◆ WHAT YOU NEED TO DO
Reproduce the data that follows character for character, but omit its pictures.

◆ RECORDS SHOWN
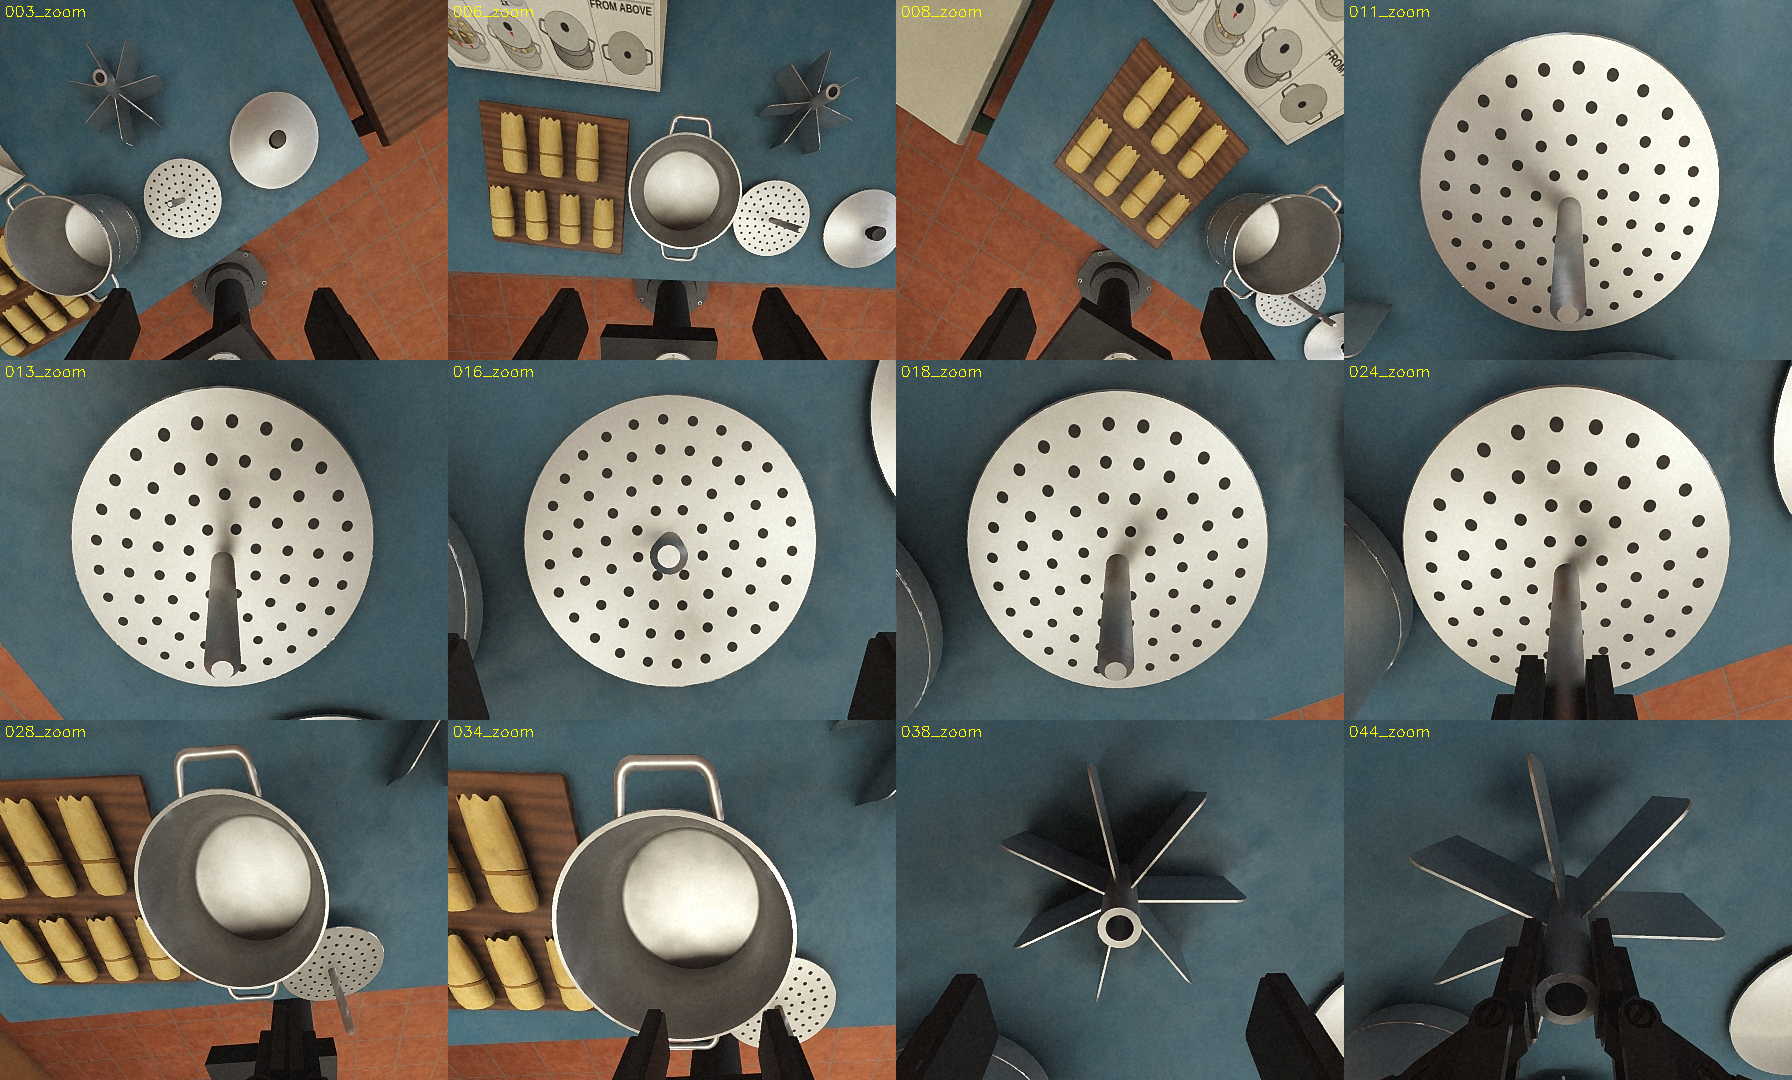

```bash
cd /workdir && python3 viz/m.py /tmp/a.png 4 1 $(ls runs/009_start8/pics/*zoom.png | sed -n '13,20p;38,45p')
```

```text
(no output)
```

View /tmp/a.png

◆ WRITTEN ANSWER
```bash
cd /workdir && python3 viz/m.py /tmp/a.png 4 1 $(ls runs/009_start8/pics/*zoom.png | sed -n '13,20p;38,45p')
```

```text
(no output)
```

View /tmp/a.png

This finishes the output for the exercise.